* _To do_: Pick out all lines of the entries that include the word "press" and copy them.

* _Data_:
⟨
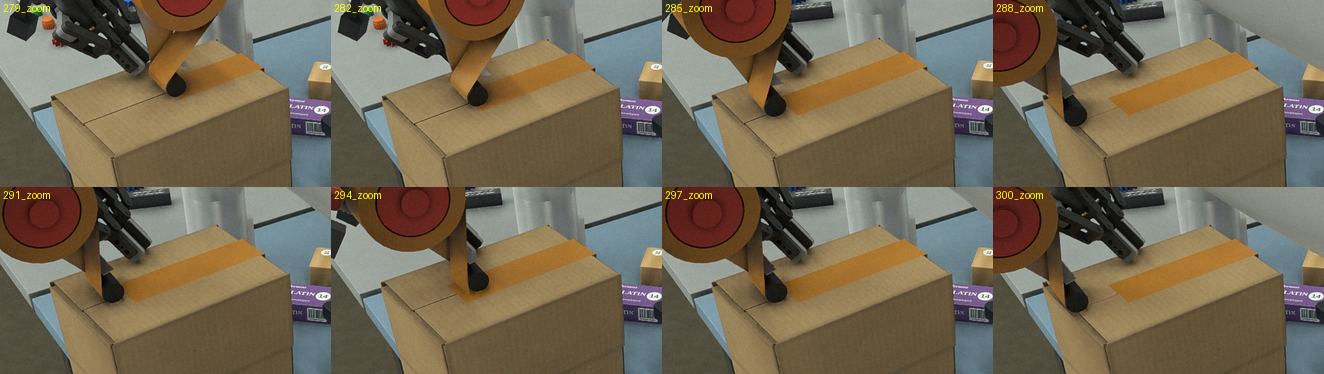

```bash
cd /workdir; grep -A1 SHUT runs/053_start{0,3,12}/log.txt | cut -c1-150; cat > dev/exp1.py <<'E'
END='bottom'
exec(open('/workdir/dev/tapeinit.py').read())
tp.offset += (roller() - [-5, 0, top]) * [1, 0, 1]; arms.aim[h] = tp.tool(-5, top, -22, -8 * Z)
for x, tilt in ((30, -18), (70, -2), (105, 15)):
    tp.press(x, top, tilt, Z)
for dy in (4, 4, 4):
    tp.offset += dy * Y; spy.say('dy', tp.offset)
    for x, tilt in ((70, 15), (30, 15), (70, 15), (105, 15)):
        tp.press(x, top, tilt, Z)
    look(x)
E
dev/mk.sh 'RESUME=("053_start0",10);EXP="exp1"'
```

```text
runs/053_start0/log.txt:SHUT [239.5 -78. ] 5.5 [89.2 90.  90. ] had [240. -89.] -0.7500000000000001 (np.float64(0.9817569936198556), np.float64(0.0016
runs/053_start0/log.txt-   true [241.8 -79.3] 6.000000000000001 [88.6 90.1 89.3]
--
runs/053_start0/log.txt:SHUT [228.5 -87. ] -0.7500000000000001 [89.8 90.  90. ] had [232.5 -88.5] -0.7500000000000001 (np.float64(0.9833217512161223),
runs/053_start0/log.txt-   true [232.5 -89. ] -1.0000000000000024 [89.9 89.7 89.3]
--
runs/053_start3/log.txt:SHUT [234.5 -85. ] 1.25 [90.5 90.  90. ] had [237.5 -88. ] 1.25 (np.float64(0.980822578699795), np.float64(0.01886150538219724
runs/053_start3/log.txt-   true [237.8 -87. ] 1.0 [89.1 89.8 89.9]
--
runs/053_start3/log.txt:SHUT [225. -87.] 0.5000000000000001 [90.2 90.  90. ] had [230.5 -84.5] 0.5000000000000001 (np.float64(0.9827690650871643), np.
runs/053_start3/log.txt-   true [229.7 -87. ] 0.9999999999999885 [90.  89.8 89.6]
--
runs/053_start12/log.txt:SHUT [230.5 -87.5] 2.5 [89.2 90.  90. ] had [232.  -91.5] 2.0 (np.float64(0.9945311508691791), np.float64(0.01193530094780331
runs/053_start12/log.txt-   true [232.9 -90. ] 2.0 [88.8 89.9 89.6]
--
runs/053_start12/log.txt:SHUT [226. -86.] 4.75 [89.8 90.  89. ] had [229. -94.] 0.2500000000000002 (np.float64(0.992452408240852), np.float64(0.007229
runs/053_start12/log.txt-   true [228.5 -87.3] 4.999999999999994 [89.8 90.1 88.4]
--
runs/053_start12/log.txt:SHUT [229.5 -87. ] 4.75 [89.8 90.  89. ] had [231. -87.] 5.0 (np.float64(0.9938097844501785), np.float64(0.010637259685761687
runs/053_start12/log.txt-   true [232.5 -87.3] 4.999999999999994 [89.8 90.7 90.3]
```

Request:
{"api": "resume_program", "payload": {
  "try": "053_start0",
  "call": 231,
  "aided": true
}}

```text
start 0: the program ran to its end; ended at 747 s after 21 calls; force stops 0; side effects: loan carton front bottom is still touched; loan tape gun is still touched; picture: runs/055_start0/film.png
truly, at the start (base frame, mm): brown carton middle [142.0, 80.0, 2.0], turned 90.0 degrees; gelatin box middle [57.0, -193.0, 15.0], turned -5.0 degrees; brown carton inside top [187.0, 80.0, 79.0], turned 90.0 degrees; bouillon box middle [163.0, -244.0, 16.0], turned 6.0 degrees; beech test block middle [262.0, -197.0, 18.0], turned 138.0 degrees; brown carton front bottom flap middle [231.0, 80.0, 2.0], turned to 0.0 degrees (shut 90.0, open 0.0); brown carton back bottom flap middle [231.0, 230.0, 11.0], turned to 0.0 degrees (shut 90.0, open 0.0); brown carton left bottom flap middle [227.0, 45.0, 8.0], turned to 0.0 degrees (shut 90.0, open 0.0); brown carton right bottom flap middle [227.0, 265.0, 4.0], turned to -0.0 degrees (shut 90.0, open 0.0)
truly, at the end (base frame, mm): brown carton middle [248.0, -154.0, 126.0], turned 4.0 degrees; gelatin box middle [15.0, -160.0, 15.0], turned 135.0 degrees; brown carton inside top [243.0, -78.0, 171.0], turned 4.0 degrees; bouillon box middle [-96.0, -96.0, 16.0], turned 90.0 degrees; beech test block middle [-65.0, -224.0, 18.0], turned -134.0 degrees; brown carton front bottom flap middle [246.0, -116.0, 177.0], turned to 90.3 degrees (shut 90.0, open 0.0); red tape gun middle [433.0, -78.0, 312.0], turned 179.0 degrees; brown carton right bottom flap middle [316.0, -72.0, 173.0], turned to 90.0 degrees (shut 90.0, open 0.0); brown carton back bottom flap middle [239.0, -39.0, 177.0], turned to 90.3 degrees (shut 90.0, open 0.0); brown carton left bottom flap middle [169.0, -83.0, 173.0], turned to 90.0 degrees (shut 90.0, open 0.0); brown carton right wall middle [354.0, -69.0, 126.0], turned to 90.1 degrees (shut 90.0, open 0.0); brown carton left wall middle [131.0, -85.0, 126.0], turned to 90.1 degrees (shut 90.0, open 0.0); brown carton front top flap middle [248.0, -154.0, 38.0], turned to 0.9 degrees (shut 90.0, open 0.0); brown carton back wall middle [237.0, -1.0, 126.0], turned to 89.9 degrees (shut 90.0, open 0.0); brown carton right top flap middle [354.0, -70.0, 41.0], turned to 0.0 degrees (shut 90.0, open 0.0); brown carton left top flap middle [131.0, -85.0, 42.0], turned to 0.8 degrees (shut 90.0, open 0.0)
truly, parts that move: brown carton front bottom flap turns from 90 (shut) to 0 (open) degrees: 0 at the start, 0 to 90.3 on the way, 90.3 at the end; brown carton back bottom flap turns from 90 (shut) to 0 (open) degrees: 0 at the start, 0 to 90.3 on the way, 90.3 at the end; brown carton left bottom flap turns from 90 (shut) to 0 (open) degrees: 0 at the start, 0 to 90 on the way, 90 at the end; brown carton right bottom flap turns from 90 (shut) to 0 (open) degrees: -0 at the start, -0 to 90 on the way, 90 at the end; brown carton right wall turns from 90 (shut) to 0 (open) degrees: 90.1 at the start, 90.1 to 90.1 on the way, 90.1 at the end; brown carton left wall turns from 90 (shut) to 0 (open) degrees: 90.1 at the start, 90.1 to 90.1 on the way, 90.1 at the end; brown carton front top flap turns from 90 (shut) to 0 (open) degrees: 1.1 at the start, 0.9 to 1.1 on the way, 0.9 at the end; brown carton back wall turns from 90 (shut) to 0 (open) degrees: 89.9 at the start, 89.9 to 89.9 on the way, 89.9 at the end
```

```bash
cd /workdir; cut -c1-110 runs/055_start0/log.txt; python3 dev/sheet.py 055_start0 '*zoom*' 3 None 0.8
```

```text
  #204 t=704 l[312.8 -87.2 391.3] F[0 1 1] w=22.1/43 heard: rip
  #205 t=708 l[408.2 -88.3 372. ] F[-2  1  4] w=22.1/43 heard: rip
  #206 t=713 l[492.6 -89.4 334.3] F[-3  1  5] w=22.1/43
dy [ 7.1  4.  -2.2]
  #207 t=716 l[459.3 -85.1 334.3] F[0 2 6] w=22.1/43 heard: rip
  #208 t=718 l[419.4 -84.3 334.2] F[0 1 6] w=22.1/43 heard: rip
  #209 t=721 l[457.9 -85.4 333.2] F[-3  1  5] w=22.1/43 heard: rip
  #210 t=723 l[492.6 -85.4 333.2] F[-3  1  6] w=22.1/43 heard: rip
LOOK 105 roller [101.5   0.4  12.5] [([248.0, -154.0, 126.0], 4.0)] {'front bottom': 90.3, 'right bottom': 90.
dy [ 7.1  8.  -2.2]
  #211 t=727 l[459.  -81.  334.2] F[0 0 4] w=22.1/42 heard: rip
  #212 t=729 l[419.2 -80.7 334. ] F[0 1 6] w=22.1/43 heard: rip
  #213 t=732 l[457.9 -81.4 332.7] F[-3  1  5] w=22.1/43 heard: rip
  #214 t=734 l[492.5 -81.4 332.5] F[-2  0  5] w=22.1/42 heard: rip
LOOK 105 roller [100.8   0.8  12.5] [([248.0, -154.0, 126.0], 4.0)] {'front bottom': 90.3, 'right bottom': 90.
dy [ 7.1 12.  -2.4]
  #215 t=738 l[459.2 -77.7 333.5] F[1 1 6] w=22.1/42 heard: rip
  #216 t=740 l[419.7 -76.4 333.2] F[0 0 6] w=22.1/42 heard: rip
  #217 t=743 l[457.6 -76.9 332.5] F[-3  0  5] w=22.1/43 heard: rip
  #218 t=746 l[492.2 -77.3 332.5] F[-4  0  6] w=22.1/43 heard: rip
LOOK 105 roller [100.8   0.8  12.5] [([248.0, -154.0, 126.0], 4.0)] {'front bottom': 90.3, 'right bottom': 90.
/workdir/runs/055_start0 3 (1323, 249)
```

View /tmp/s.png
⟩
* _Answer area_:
    tp.press(x, top, tilt, Z)
        tp.press(x, top, tilt, Z)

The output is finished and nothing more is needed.